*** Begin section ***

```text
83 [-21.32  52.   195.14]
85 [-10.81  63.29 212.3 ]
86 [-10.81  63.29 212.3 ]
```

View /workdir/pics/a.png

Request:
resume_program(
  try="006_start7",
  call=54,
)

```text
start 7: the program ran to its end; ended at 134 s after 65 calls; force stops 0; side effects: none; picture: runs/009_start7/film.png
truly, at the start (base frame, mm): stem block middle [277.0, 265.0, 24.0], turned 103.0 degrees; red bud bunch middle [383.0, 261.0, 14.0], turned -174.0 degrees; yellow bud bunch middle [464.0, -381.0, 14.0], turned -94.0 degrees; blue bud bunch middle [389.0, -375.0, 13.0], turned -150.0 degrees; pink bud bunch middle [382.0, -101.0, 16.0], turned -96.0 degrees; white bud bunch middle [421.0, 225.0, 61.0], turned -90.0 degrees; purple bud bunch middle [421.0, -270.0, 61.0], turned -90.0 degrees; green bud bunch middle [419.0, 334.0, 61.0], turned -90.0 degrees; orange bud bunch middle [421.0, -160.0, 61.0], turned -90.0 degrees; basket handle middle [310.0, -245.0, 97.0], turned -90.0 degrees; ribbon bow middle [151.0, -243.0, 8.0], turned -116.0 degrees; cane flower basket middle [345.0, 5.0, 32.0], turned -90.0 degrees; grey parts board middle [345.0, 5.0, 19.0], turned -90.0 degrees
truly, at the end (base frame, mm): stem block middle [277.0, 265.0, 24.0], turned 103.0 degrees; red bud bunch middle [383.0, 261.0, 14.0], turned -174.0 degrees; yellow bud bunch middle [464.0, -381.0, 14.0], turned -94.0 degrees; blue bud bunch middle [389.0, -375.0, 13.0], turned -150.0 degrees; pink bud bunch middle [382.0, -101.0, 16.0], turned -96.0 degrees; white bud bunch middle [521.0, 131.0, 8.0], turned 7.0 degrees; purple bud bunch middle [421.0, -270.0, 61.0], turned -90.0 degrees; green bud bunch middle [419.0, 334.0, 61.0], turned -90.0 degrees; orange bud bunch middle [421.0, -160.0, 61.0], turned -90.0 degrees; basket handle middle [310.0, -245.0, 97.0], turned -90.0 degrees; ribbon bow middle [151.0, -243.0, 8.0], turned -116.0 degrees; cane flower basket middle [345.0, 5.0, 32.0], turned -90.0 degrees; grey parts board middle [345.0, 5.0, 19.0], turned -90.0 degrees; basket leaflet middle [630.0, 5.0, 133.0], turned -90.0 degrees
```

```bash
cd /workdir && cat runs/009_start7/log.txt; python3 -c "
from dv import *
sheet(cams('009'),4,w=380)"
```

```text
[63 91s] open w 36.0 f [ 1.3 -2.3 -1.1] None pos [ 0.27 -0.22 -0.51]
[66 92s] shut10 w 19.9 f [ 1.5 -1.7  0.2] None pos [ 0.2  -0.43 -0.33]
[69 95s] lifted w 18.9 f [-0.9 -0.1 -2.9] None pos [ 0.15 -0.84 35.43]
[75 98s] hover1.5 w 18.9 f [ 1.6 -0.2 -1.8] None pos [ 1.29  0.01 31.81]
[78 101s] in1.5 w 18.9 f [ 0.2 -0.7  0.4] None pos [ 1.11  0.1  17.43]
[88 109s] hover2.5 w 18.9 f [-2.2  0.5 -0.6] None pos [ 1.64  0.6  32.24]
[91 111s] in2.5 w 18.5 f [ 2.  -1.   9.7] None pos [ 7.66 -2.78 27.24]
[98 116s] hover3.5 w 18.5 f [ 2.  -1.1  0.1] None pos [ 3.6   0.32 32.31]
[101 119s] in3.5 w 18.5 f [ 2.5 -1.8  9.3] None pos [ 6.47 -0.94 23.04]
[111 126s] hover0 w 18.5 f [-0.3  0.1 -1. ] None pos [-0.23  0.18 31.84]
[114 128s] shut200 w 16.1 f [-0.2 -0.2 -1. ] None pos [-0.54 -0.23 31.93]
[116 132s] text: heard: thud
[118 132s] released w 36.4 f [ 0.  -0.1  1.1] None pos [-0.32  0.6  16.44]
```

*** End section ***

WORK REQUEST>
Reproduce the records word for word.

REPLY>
```text
83 [-21.32  52.   195.14]
85 [-10.81  63.29 212.3 ]
86 [-10.81  63.29 212.3 ]
```

View /workdir/pics/a.png

Request:
resume_program(
  try="006_start7",
  call=54,
)

```text
start 7: the program ran to its end; ended at 134 s after 65 calls; force stops 0; side effects: none; picture: runs/009_start7/film.png
truly, at the start (base frame, mm): stem block middle [277.0, 265.0, 24.0], turned 103.0 degrees; red bud bunch middle [383.0, 261.0, 14.0], turned -174.0 degrees; yellow bud bunch middle [464.0, -381.0, 14.0], turned -94.0 degrees; blue bud bunch middle [389.0, -375.0, 13.0], turned -150.0 degrees; pink bud bunch middle [382.0, -101.0, 16.0], turned -96.0 degrees; white bud bunch middle [421.0, 225.0, 61.0], turned -90.0 degrees; purple bud bunch middle [421.0, -270.0, 61.0], turned -90.0 degrees; green bud bunch middle [419.0, 334.0, 61.0], turned -90.0 degrees; orange bud bunch middle [421.0, -160.0, 61.0], turned -90.0 degrees; basket handle middle [310.0, -245.0, 97.0], turned -90.0 degrees; ribbon bow middle [151.0, -243.0, 8.0], turned -116.0 degrees; cane flower basket middle [345.0, 5.0, 32.0], turned -90.0 degrees; grey parts board middle [345.0, 5.0, 19.0], turned -90.0 degrees
truly, at the end (base frame, mm): stem block middle [277.0, 265.0, 24.0], turned 103.0 degrees; red bud bunch middle [383.0, 261.0, 14.0], turned -174.0 degrees; yellow bud bunch middle [464.0, -381.0, 14.0], turned -94.0 degrees; blue bud bunch middle [389.0, -375.0, 13.0], turned -150.0 degrees; pink bud bunch middle [382.0, -101.0, 16.0], turned -96.0 degrees; white bud bunch middle [521.0, 131.0, 8.0], turned 7.0 degrees; purple bud bunch middle [421.0, -270.0, 61.0], turned -90.0 degrees; green bud bunch middle [419.0, 334.0, 61.0], turned -90.0 degrees; orange bud bunch middle [421.0, -160.0, 61.0], turned -90.0 degrees; basket handle middle [310.0, -245.0, 97.0], turned -90.0 degrees; ribbon bow middle [151.0, -243.0, 8.0], turned -116.0 degrees; cane flower basket middle [345.0, 5.0, 32.0], turned -90.0 degrees; grey parts board middle [345.0, 5.0, 19.0], turned -90.0 degrees; basket leaflet middle [630.0, 5.0, 133.0], turned -90.0 degrees
```

```bash
cd /workdir && cat runs/009_start7/log.txt; python3 -c "
from dv import *
sheet(cams('009'),4,w=380)"
```

```text
[63 91s] open w 36.0 f [ 1.3 -2.3 -1.1] None pos [ 0.27 -0.22 -0.51]
[66 92s] shut10 w 19.9 f [ 1.5 -1.7  0.2] None pos [ 0.2  -0.43 -0.33]
[69 95s] lifted w 18.9 f [-0.9 -0.1 -2.9] None pos [ 0.15 -0.84 35.43]
[75 98s] hover1.5 w 18.9 f [ 1.6 -0.2 -1.8] None pos [ 1.29  0.01 31.81]
[78 101s] in1.5 w 18.9 f [ 0.2 -0.7  0.4] None pos [ 1.11  0.1  17.43]
[88 109s] hover2.5 w 18.9 f [-2.2  0.5 -0.6] None pos [ 1.64  0.6  32.24]
[91 111s] in2.5 w 18.5 f [ 2.  -1.   9.7] None pos [ 7.66 -2.78 27.24]
[98 116s] hover3.5 w 18.5 f [ 2.  -1.1  0.1] None pos [ 3.6   0.32 32.31]
[101 119s] in3.5 w 18.5 f [ 2.5 -1.8  9.3] None pos [ 6.47 -0.94 23.04]
[111 126s] hover0 w 18.5 f [-0.3  0.1 -1. ] None pos [-0.23  0.18 31.84]
[114 128s] shut200 w 16.1 f [-0.2 -0.2 -1. ] None pos [-0.54 -0.23 31.93]
[116 132s] text: heard: thud
[118 132s] released w 36.4 f [ 0.  -0.1  1.1] None pos [-0.32  0.6  16.44]
```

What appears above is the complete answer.